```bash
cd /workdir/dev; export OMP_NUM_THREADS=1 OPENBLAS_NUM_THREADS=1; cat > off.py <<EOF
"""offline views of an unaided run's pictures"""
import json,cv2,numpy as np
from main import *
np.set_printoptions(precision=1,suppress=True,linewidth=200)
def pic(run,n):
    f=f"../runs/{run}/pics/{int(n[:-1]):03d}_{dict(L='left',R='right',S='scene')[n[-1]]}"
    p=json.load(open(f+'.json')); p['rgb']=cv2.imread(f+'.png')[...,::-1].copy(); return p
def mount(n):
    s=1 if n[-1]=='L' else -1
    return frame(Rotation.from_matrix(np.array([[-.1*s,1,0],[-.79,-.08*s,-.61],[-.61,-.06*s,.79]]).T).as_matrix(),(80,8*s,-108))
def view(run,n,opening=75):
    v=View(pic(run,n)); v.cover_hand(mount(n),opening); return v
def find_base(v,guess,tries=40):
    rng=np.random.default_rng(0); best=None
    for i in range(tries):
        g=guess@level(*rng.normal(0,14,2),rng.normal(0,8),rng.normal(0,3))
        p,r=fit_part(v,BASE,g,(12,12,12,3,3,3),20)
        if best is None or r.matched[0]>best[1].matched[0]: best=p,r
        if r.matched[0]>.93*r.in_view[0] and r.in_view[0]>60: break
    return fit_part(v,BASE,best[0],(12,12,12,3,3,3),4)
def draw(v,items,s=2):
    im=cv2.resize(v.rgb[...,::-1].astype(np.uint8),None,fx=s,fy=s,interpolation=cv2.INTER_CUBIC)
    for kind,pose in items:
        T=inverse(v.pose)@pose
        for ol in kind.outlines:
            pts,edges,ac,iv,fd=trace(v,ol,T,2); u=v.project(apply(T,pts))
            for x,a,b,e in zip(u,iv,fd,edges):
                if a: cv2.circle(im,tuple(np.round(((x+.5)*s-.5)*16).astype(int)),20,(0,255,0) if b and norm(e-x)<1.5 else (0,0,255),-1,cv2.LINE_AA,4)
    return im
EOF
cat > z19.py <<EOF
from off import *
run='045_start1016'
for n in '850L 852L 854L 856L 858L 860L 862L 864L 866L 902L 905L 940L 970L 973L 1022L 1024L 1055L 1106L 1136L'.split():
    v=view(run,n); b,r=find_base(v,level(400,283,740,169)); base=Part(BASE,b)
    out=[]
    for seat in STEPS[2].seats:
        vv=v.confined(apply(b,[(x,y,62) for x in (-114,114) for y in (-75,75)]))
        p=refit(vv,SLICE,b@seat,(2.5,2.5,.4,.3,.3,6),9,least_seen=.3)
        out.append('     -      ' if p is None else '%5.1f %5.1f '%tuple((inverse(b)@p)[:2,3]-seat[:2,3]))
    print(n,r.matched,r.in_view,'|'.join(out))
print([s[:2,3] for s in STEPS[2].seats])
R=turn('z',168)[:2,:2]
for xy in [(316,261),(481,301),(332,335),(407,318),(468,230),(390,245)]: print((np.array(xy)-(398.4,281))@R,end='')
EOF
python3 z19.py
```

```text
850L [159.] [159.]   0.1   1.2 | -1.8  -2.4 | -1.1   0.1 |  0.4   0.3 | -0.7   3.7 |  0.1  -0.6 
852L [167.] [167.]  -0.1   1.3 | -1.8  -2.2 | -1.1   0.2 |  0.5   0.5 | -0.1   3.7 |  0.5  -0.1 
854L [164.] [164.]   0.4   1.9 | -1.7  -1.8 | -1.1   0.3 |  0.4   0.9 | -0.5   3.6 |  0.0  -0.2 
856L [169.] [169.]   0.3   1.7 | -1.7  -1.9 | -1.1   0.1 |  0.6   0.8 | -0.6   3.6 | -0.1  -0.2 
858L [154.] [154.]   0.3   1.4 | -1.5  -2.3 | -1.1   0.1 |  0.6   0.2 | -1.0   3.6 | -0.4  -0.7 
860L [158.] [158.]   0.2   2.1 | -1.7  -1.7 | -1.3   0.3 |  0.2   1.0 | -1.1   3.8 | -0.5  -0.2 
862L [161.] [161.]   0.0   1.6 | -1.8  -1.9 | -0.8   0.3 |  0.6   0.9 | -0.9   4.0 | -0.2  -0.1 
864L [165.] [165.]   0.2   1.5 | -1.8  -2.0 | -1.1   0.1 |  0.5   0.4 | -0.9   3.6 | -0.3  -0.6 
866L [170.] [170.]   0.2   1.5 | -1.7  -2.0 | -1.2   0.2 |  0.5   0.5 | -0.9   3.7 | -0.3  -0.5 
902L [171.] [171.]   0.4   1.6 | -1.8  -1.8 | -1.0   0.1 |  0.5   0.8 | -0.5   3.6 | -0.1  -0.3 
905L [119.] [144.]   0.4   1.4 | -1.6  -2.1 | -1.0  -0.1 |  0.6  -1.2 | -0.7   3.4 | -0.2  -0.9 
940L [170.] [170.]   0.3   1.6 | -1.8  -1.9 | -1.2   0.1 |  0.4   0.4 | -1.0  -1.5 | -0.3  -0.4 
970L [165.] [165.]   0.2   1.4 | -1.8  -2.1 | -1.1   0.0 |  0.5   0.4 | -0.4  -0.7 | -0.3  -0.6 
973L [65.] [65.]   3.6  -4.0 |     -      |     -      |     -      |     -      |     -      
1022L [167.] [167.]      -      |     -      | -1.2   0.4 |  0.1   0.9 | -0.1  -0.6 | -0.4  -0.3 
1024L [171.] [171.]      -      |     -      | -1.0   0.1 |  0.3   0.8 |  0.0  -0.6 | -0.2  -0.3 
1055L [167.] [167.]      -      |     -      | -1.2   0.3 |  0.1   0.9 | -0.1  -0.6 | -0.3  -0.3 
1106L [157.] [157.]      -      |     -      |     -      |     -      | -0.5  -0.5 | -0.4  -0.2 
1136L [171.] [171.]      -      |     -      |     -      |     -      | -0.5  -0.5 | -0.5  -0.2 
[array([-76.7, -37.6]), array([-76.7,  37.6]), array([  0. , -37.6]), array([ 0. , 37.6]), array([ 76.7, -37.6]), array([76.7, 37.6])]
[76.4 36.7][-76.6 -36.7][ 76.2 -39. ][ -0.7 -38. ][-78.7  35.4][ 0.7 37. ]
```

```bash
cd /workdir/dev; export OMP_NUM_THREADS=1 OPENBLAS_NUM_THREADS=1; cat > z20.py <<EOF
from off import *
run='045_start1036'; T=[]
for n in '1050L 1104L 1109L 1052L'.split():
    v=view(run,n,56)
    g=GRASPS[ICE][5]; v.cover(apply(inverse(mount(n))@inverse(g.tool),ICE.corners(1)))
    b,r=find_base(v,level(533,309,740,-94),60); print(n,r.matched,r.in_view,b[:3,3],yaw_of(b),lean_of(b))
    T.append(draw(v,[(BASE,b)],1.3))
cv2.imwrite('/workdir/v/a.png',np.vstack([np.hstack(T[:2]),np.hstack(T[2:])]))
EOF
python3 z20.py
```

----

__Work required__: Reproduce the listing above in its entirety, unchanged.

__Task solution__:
```bash
cd /workdir/dev; export OMP_NUM_THREADS=1 OPENBLAS_NUM_THREADS=1; cat > off.py <<EOF
"""offline views of an unaided run's pictures"""
import json,cv2,numpy as np
from main import *
np.set_printoptions(precision=1,suppress=True,linewidth=200)
def pic(run,n):
    f=f"../runs/{run}/pics/{int(n[:-1]):03d}_{dict(L='left',R='right',S='scene')[n[-1]]}"
    p=json.load(open(f+'.json')); p['rgb']=cv2.imread(f+'.png')[...,::-1].copy(); return p
def mount(n):
    s=1 if n[-1]=='L' else -1
    return frame(Rotation.from_matrix(np.array([[-.1*s,1,0],[-.79,-.08*s,-.61],[-.61,-.06*s,.79]]).T).as_matrix(),(80,8*s,-108))
def view(run,n,opening=75):
    v=View(pic(run,n)); v.cover_hand(mount(n),opening); return v
def find_base(v,guess,tries=40):
    rng=np.random.default_rng(0); best=None
    for i in range(tries):
        g=guess@level(*rng.normal(0,14,2),rng.normal(0,8),rng.normal(0,3))
        p,r=fit_part(v,BASE,g,(12,12,12,3,3,3),20)
        if best is None or r.matched[0]>best[1].matched[0]: best=p,r
        if r.matched[0]>.93*r.in_view[0] and r.in_view[0]>60: break
    return fit_part(v,BASE,best[0],(12,12,12,3,3,3),4)
def draw(v,items,s=2):
    im=cv2.resize(v.rgb[...,::-1].astype(np.uint8),None,fx=s,fy=s,interpolation=cv2.INTER_CUBIC)
    for kind,pose in items:
        T=inverse(v.pose)@pose
        for ol in kind.outlines:
            pts,edges,ac,iv,fd=trace(v,ol,T,2); u=v.project(apply(T,pts))
            for x,a,b,e in zip(u,iv,fd,edges):
                if a: cv2.circle(im,tuple(np.round(((x+.5)*s-.5)*16).astype(int)),20,(0,255,0) if b and norm(e-x)<1.5 else (0,0,255),-1,cv2.LINE_AA,4)
    return im
EOF
cat > z19.py <<EOF
from off import *
run='045_start1016'
for n in '850L 852L 854L 856L 858L 860L 862L 864L 866L 902L 905L 940L 970L 973L 1022L 1024L 1055L 1106L 1136L'.split():
    v=view(run,n); b,r=find_base(v,level(400,283,740,169)); base=Part(BASE,b)
    out=[]
    for seat in STEPS[2].seats:
        vv=v.confined(apply(b,[(x,y,62) for x in (-114,114) for y in (-75,75)]))
        p=refit(vv,SLICE,b@seat,(2.5,2.5,.4,.3,.3,6),9,least_seen=.3)
        out.append('     -      ' if p is None else '%5.1f %5.1f '%tuple((inverse(b)@p)[:2,3]-seat[:2,3]))
    print(n,r.matched,r.in_view,'|'.join(out))
print([s[:2,3] for s in STEPS[2].seats])
R=turn('z',168)[:2,:2]
for xy in [(316,261),(481,301),(332,335),(407,318),(468,230),(390,245)]: print((np.array(xy)-(398.4,281))@R,end='')
EOF
python3 z19.py
```

```text
850L [159.] [159.]   0.1   1.2 | -1.8  -2.4 | -1.1   0.1 |  0.4   0.3 | -0.7   3.7 |  0.1  -0.6 
852L [167.] [167.]  -0.1   1.3 | -1.8  -2.2 | -1.1   0.2 |  0.5   0.5 | -0.1   3.7 |  0.5  -0.1 
854L [164.] [164.]   0.4   1.9 | -1.7  -1.8 | -1.1   0.3 |  0.4   0.9 | -0.5   3.6 |  0.0  -0.2 
856L [169.] [169.]   0.3   1.7 | -1.7  -1.9 | -1.1   0.1 |  0.6   0.8 | -0.6   3.6 | -0.1  -0.2 
858L [154.] [154.]   0.3   1.4 | -1.5  -2.3 | -1.1   0.1 |  0.6   0.2 | -1.0   3.6 | -0.4  -0.7 
860L [158.] [158.]   0.2   2.1 | -1.7  -1.7 | -1.3   0.3 |  0.2   1.0 | -1.1   3.8 | -0.5  -0.2 
862L [161.] [161.]   0.0   1.6 | -1.8  -1.9 | -0.8   0.3 |  0.6   0.9 | -0.9   4.0 | -0.2  -0.1 
864L [165.] [165.]   0.2   1.5 | -1.8  -2.0 | -1.1   0.1 |  0.5   0.4 | -0.9   3.6 | -0.3  -0.6 
866L [170.] [170.]   0.2   1.5 | -1.7  -2.0 | -1.2   0.2 |  0.5   0.5 | -0.9   3.7 | -0.3  -0.5 
902L [171.] [171.]   0.4   1.6 | -1.8  -1.8 | -1.0   0.1 |  0.5   0.8 | -0.5   3.6 | -0.1  -0.3 
905L [119.] [144.]   0.4   1.4 | -1.6  -2.1 | -1.0  -0.1 |  0.6  -1.2 | -0.7   3.4 | -0.2  -0.9 
940L [170.] [170.]   0.3   1.6 | -1.8  -1.9 | -1.2   0.1 |  0.4   0.4 | -1.0  -1.5 | -0.3  -0.4 
970L [165.] [165.]   0.2   1.4 | -1.8  -2.1 | -1.1   0.0 |  0.5   0.4 | -0.4  -0.7 | -0.3  -0.6 
973L [65.] [65.]   3.6  -4.0 |     -      |     -      |     -      |     -      |     -      
1022L [167.] [167.]      -      |     -      | -1.2   0.4 |  0.1   0.9 | -0.1  -0.6 | -0.4  -0.3 
1024L [171.] [171.]      -      |     -      | -1.0   0.1 |  0.3   0.8 |  0.0  -0.6 | -0.2  -0.3 
1055L [167.] [167.]      -      |     -      | -1.2   0.3 |  0.1   0.9 | -0.1  -0.6 | -0.3  -0.3 
1106L [157.] [157.]      -      |     -      |     -      |     -      | -0.5  -0.5 | -0.4  -0.2 
1136L [171.] [171.]      -      |     -      |     -      |     -      | -0.5  -0.5 | -0.5  -0.2 
[array([-76.7, -37.6]), array([-76.7,  37.6]), array([  0. , -37.6]), array([ 0. , 37.6]), array([ 76.7, -37.6]), array([76.7, 37.6])]
[76.4 36.7][-76.6 -36.7][ 76.2 -39. ][ -0.7 -38. ][-78.7  35.4][ 0.7 37. ]
```

```bash
cd /workdir/dev; export OMP_NUM_THREADS=1 OPENBLAS_NUM_THREADS=1; cat > z20.py <<EOF
from off import *
run='045_start1036'; T=[]
for n in '1050L 1104L 1109L 1052L'.split():
    v=view(run,n,56)
    g=GRASPS[ICE][5]; v.cover(apply(inverse(mount(n))@inverse(g.tool),ICE.corners(1)))
    b,r=find_base(v,level(533,309,740,-94),60); print(n,r.matched,r.in_view,b[:3,3],yaw_of(b),lean_of(b))
    T.append(draw(v,[(BASE,b)],1.3))
cv2.imwrite('/workdir/v/a.png',np.vstack([np.hstack(T[:2]),np.hstack(T[2:])]))
EOF
python3 z20.py
```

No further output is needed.